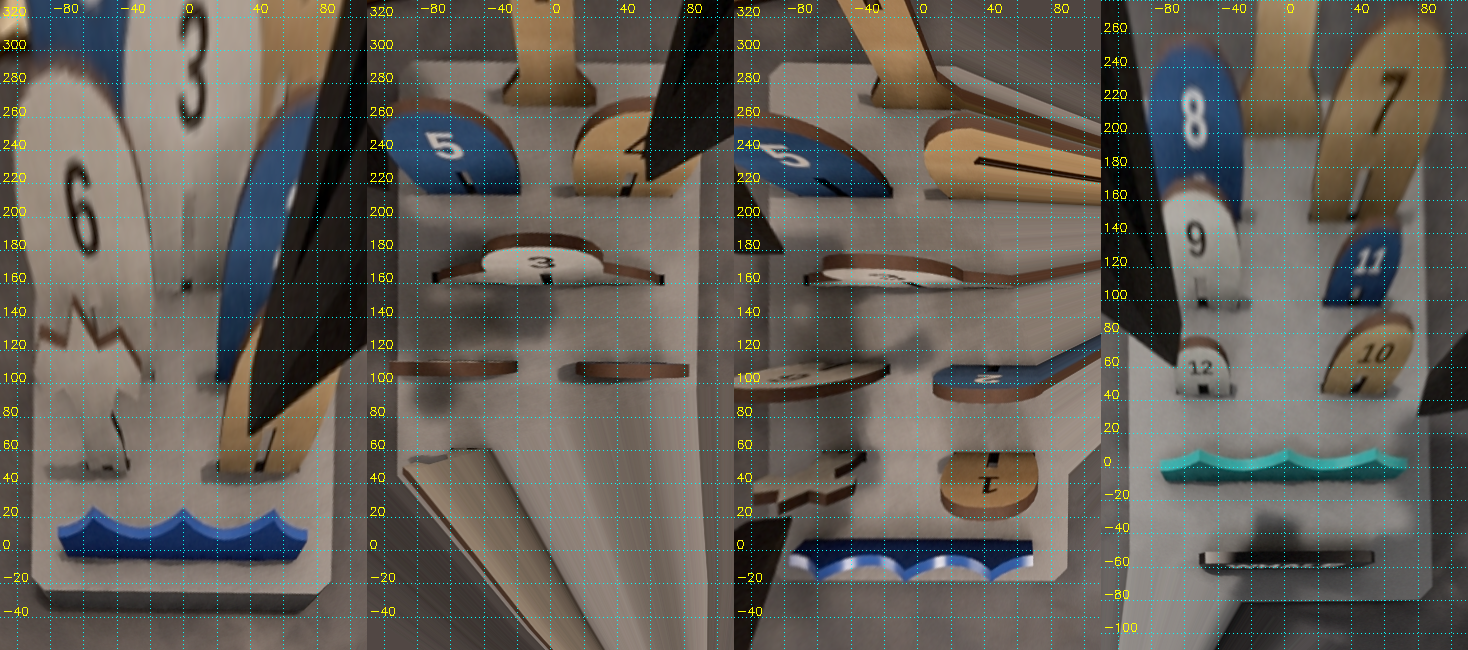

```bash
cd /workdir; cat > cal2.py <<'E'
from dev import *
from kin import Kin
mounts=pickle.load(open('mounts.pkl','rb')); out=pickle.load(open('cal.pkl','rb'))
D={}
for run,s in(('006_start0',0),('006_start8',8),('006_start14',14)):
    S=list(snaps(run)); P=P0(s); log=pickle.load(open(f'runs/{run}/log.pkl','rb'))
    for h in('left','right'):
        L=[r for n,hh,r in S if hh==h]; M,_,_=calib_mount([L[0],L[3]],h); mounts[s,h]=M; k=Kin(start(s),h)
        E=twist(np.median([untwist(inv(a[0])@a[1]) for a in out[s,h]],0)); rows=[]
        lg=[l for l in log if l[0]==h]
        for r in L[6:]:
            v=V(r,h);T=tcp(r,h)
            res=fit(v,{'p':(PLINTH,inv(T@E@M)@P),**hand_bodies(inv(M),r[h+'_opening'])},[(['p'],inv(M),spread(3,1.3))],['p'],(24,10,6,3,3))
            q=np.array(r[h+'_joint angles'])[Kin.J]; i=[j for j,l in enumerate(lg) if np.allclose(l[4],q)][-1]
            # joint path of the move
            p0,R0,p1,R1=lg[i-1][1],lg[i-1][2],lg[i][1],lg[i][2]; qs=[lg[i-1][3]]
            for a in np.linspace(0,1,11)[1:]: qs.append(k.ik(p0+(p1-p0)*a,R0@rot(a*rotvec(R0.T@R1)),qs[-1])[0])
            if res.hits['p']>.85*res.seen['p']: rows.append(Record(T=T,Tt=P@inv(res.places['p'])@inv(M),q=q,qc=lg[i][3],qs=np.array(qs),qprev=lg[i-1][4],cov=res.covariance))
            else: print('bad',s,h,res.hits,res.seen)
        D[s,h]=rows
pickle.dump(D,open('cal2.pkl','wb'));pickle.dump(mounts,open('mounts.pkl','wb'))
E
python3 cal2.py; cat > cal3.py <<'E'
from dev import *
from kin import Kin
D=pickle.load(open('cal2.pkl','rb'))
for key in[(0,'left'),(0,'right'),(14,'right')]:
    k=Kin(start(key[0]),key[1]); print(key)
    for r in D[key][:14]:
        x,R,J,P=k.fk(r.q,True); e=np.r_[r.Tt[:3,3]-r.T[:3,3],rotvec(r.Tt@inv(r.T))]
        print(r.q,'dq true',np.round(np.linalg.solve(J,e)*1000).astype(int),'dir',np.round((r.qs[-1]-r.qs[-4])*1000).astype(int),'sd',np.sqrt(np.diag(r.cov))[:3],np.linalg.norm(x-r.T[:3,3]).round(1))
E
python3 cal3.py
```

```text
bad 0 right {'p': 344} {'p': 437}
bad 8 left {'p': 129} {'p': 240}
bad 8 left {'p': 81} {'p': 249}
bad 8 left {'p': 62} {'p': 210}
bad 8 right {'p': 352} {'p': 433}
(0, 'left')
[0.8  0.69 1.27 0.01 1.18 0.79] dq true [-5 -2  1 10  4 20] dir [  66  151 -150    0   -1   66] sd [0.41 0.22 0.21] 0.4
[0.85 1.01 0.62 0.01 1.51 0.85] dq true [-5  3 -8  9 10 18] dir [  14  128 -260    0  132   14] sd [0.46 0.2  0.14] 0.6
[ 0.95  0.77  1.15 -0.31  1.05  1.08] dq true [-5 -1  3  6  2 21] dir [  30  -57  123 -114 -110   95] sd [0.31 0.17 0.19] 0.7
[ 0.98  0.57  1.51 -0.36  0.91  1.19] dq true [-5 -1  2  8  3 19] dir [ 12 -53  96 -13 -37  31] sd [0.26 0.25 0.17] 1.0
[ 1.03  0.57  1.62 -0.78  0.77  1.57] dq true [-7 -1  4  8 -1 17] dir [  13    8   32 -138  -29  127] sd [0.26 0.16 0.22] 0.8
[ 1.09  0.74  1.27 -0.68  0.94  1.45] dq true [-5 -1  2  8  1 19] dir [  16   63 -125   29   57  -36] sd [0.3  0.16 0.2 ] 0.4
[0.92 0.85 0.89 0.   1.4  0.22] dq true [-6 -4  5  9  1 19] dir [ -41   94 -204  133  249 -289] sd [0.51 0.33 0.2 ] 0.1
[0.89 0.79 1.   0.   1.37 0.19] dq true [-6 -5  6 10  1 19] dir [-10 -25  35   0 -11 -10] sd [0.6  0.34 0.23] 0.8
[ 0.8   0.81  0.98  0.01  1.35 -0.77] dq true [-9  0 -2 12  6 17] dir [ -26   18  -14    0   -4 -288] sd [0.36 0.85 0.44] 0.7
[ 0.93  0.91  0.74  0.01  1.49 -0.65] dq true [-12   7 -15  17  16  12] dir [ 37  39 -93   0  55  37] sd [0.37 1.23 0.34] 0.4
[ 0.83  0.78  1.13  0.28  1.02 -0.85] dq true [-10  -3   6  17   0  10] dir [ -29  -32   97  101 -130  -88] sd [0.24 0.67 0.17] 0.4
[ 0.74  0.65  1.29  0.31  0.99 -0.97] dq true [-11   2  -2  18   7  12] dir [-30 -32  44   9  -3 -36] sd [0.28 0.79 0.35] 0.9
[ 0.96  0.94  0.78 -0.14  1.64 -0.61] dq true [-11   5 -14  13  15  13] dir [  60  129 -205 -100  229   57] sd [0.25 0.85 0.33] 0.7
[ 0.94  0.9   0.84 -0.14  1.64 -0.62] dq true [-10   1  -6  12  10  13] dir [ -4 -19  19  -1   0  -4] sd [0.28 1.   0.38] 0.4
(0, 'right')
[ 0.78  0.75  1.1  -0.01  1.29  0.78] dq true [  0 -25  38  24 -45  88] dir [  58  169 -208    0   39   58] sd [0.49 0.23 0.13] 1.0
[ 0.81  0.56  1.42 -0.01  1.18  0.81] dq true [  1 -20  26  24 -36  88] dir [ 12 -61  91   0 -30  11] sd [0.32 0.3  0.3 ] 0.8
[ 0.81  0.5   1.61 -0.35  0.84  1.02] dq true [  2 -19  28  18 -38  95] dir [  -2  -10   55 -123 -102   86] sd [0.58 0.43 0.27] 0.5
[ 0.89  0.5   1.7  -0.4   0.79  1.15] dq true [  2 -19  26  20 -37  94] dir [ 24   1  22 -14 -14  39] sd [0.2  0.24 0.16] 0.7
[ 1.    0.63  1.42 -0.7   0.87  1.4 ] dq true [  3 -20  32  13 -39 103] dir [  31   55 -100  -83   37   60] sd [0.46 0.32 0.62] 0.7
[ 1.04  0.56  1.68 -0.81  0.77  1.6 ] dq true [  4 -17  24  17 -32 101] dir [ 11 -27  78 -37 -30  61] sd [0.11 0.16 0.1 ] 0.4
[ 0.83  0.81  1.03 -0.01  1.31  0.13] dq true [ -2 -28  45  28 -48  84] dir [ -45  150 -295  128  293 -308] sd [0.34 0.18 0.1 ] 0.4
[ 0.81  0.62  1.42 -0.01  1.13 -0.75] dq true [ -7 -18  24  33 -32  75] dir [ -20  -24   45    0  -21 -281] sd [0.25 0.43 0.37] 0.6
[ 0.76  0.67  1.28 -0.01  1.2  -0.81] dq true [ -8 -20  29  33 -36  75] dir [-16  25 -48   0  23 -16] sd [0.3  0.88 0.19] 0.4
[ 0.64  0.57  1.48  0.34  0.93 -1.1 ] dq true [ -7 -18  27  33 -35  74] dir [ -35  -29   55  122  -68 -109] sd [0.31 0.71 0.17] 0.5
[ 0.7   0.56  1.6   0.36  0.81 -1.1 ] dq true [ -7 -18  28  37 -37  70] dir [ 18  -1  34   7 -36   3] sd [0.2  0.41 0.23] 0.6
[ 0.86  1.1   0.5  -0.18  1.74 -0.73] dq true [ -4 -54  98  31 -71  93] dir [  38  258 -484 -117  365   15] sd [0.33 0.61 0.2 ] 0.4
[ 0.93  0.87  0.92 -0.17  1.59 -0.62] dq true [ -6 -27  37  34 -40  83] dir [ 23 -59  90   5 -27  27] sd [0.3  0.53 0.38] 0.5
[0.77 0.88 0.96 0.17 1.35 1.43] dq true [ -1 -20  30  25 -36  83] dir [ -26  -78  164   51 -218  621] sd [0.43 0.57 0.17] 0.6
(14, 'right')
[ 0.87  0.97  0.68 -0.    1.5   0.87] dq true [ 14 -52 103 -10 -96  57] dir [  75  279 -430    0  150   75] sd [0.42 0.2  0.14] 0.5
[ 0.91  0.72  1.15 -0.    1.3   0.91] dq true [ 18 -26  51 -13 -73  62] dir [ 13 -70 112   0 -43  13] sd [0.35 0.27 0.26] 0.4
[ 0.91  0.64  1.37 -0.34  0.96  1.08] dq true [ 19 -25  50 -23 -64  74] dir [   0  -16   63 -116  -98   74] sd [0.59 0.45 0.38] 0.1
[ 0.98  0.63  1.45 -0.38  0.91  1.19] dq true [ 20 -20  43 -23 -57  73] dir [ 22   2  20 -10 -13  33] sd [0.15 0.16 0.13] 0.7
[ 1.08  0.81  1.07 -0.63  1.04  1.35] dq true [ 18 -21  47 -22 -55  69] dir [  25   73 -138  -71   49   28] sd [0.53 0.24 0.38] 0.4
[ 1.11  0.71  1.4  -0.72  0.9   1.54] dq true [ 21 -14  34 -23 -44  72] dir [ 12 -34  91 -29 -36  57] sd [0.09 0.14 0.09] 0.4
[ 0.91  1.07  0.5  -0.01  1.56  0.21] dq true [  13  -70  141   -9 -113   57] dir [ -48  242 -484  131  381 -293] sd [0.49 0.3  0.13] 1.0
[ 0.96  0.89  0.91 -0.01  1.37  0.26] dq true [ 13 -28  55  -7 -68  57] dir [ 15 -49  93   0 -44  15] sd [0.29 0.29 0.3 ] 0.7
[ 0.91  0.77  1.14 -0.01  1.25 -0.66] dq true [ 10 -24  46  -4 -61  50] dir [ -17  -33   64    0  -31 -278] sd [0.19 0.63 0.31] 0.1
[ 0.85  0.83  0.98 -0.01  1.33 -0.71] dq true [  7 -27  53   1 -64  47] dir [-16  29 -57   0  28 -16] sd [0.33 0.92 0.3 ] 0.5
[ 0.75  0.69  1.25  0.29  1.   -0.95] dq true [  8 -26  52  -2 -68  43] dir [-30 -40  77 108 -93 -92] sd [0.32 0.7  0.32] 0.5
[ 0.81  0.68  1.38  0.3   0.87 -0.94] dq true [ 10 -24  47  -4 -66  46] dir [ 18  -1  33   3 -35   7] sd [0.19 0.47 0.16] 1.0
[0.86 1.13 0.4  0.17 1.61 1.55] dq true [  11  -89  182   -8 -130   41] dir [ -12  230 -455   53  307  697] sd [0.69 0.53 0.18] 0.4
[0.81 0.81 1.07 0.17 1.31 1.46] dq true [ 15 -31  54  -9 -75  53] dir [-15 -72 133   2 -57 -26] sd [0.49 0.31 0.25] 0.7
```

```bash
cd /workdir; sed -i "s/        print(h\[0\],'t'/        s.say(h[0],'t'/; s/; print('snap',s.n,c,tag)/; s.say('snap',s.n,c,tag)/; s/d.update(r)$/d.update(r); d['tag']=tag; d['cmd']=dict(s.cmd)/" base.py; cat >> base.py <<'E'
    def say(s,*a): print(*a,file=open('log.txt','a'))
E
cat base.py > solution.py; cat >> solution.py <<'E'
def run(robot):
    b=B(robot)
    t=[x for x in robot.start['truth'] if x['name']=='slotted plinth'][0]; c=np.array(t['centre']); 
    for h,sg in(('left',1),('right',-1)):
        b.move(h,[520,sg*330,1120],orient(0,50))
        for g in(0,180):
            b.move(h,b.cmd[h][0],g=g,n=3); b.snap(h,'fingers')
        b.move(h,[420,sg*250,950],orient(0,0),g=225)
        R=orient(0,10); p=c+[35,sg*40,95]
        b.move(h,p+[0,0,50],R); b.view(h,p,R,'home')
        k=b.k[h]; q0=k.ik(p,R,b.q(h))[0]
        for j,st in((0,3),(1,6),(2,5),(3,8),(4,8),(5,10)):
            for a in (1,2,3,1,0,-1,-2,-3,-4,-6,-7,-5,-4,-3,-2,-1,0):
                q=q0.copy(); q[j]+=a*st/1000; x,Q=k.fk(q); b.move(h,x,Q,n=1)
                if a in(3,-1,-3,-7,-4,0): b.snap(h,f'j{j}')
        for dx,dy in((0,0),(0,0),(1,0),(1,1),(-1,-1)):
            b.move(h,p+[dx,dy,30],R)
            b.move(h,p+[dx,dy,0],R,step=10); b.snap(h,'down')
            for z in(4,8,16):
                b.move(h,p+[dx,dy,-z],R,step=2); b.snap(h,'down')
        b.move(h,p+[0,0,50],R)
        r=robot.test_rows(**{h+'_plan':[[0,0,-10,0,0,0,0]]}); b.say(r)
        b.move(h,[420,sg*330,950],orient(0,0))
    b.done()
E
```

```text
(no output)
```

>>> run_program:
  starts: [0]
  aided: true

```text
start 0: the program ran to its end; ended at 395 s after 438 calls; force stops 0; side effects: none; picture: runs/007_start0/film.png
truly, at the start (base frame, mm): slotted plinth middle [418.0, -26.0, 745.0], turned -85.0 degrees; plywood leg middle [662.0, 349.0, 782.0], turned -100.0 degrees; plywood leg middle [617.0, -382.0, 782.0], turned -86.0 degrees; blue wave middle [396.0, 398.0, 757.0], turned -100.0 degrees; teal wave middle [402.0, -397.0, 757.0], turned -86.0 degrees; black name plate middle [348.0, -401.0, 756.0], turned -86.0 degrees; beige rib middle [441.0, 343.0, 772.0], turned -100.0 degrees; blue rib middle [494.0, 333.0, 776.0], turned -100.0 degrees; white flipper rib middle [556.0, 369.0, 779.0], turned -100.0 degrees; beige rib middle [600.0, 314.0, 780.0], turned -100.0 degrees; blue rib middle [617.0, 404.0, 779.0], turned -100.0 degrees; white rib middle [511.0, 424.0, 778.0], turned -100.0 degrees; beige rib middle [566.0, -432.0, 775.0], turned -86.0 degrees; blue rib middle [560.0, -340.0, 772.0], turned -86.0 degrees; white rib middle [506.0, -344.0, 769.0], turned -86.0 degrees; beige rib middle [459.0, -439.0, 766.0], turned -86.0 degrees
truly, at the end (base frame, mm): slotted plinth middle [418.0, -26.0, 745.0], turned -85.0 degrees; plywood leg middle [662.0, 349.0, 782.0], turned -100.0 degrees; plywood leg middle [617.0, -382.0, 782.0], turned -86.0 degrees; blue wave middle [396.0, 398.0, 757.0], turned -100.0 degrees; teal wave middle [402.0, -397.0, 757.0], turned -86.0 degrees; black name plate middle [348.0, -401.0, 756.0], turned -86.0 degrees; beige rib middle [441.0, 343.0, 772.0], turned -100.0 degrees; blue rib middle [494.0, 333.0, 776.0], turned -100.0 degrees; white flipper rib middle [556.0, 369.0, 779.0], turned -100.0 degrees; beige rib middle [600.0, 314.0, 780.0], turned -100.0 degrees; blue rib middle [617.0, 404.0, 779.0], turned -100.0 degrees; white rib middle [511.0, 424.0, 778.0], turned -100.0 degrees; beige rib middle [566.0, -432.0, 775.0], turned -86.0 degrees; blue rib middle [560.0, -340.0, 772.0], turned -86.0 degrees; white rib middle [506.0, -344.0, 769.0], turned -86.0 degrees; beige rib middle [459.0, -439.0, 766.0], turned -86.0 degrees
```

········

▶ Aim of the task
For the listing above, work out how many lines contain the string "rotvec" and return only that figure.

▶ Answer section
2